Thursday, August 27, 2009

Pacifism + Postmodernism = Maximum Confusion
And: The Tragedy Of The Worthless Assh*le

Ah, pacifism and postmodernism. In the long, sad history of stupid theories, these may be two of the stupidest. And if you put them together...well, you get something approaching a confusion singularity.

Cary Tennis
unloads some PoMo BS on a poor guy who feels bad after beating up another guy in self-defense.

And I mean, this is some really dopey stuff.

Almost every paragraph has some ridiculous nonsense in it, but my favorite is probably "fighting is a rhetorical procedure." Um, Cary, if you think that fighting is a "rhetorical procedure," then you're doing it wrong. It's definitely not rhetorical, and it's not even really a procedure ('activity' or 'act' would be more accurate).

Ah, but then we also get "Consider what the shove actually says. What the shove says is, I love you and I want to feel the violence of my love for you by having some contact." So for sheer, flat-out ridiculousness, that's also pretty hard to beat.

It's really rather difficult to be 100% wrong about something, but Mr. Tennis gets pretty close in this column. After a few paragraphs, one begins to wonder whether this is all a complicated joke. I kept expecting him to write "There? Now did that nonsense make you feel better? Quit looking for reasons to beat yourself up over this and just move on." But, um, that never happened. The PoMo/LitCrit BS just kept on coming.

It's too bad Tennis didn't try to actually address the guy's question seriously, because I find it interesting, in part because I've had almost exactly the same experience--after being given no option but to fight, and and after winning conclusively, I've felt really depressed...almost guilty.

Everything Tennis says about this is wrong--he's wrong that people never have to fight, he's wrong that the victims of the aggression have inevitably invited it, or enjoy it, he's wrong that it's some kind of ridiculous PoMo "narrative"/"rhetorical" whatsis...but there is an interesting question there, and my guess is that somebody has something interesting to say about it.

Me, I suspect violence just makes people sad, and it's easy to mistake sadness for guilt under such circumstances. But that's just a sort of guess. In my case it probably also has to do with the fact that I recognize that some people are simply assh*les who deserve, in Kant's memorable phrase, a right good beating. I'm also prone to reflect on how sad it is that there are such people. Living your life as a stupid assh*le is a tragic waste of the human spirit, and I feel bad for such people.

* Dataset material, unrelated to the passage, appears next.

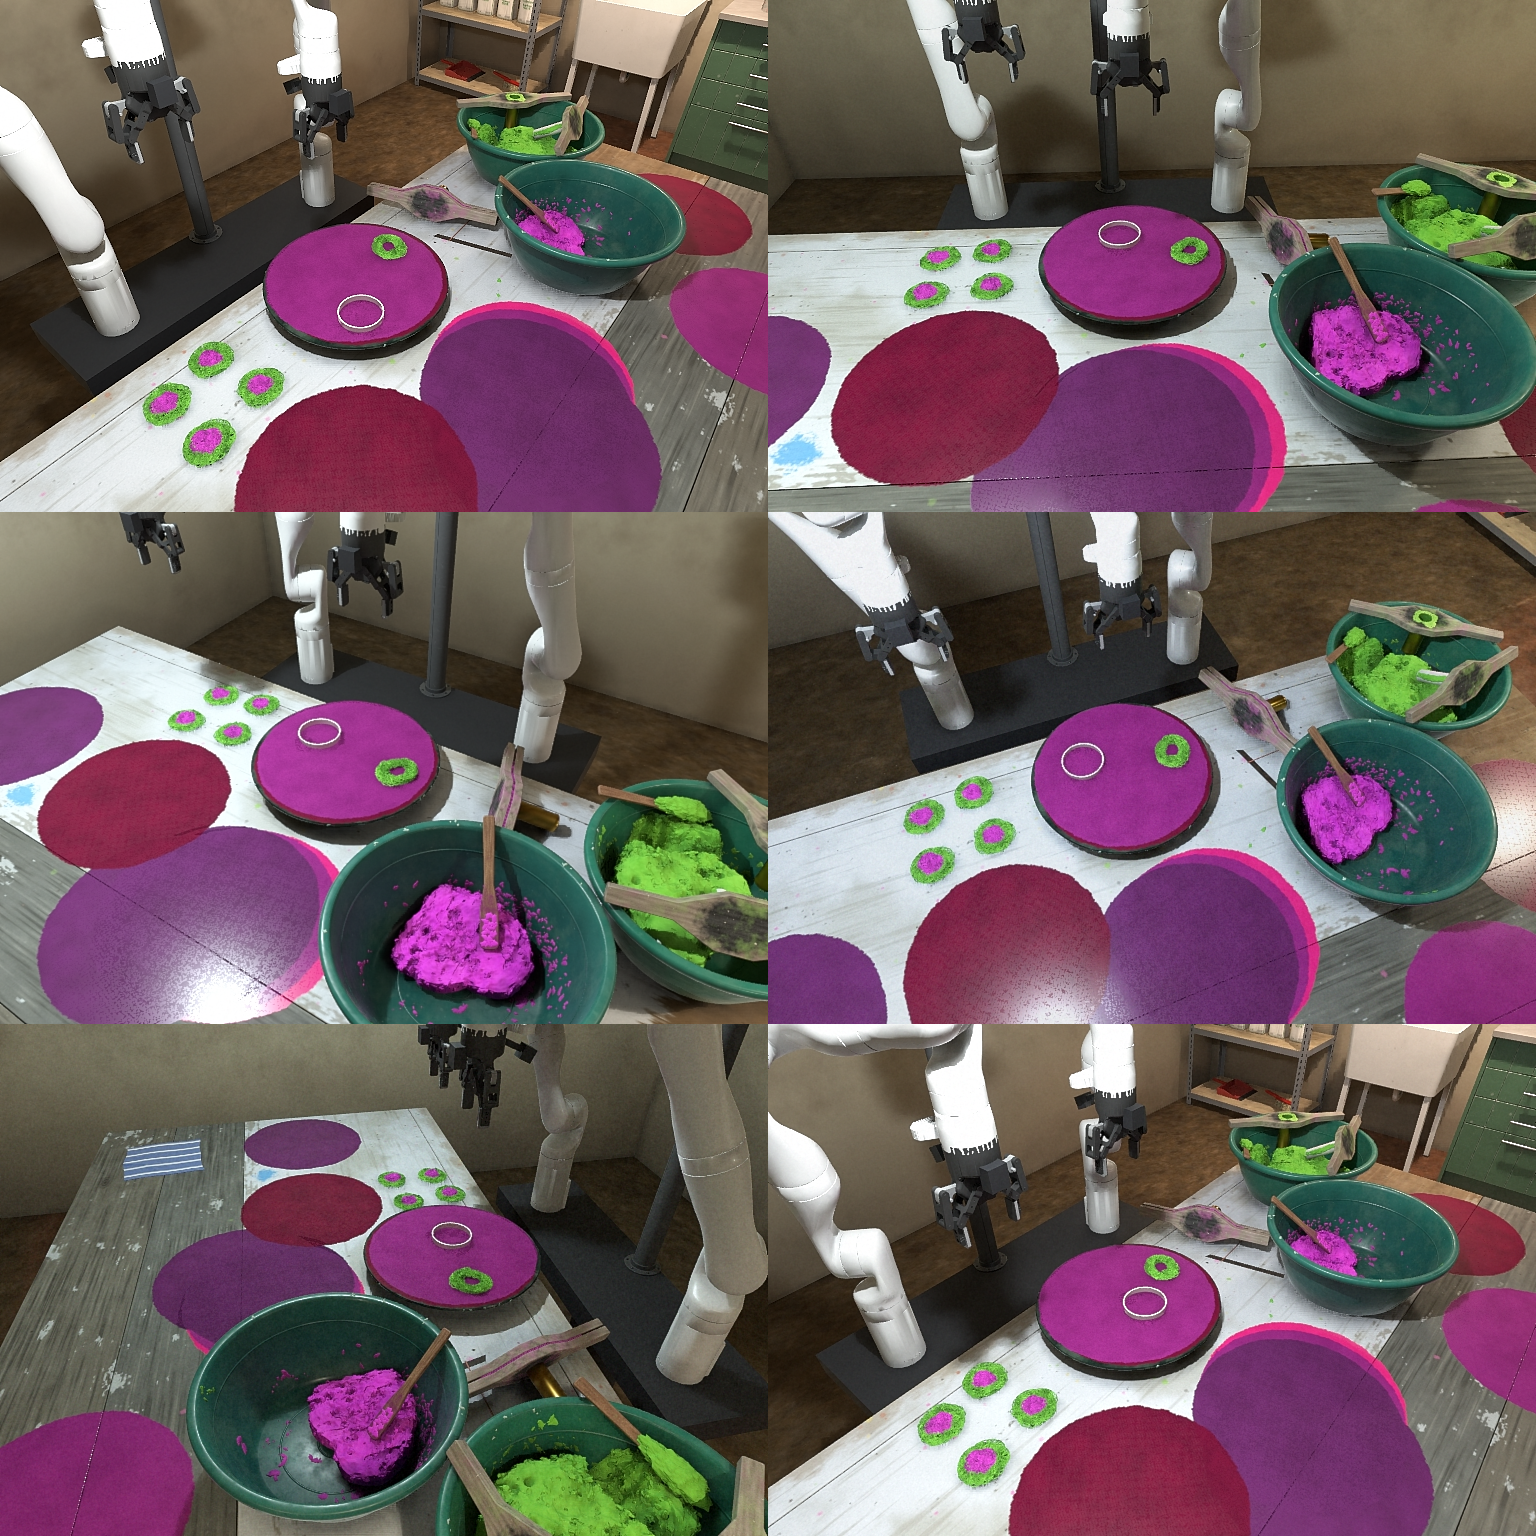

I don't think we have enough appreciation for the tragedy of the assh*le, the guy who's basically a useless piece of crap, living his life as a despicable being, making the world a worse place, loved only by other assh*les, despised by everyone worthwhile. I mean, the average assh*le isn't Hitler or anything...but he's still an assh*le.

I mean, don't get me wrong--they still frequently deserve to get their asses kicked.

But it is kinda sad.

2 Comments:

Blogger Jim Bales said...

WS.

So, I'm reading, and I get it when Tennis says:
He shoved you and you put your hands up but you did not walk away.

Yup. The letter-writer could have been shoved and simply walked away. There are social concequences to just walking away (you get called a coward), but the option exists.

And then I get to:
Consider what the shove actually says. What the shove says is, I love you and I want to feel the violence of my love for you by having some contact...

and I think "What planet is this guy from?"

WS, when you hear the word "liberal", is this crap what you normally think of? And I'm thinking of Barny Frank's carefully thought-out, nuanced, political position papers?

If so, no wonder we talk across each other some times!

Best,
Jim Bales

9:12 AM  
Blogger Winston Smith said...

Oh, no way. If I thought that was characteristic of liberalism, I'd never in a million years self-identify as one.

When I think of paradigmatic liberals, I think of e.g. Roosevelt and Truman leading us through dubya-dubya-two-the-big-one, or, yes, Barney Frank, or Obama.

Weenie-ness is, unfortunately, a theme in liberalism, but not characteristic of it, nor the dominant position. The real problem is that it's so often tolerated by other liberals. (Like e.g. relativism is tolerated, and in a way that, say, religious fundamentalism would not be.)

Anyway, I hadn't even thought of the Tennis piece as having anything to do with liberalism or conservatism.

Though now that you bring it up...I do think there are themes in liberalism that show up in Tennis and are dangerous and reprehensible. Like, for example, the view that physical injury and/or inflicting physical injury to defend yourself are worse than injuries to honor and/or dignity--that, in fact, honor and dignity are quaint or outdated notions.

One might argue that that's part of a world view according to which only the physical is real or important, and things like honor and dignity are unreal or unimportant. Whereas, according to me and the variety of liberalism I espouse, human dignity is *at least* as important as physical well-being, and very possibly more important.

Though you have to kind of reach for the political stuff here. Tennis's response is just flat-out dumb. He should take it all back.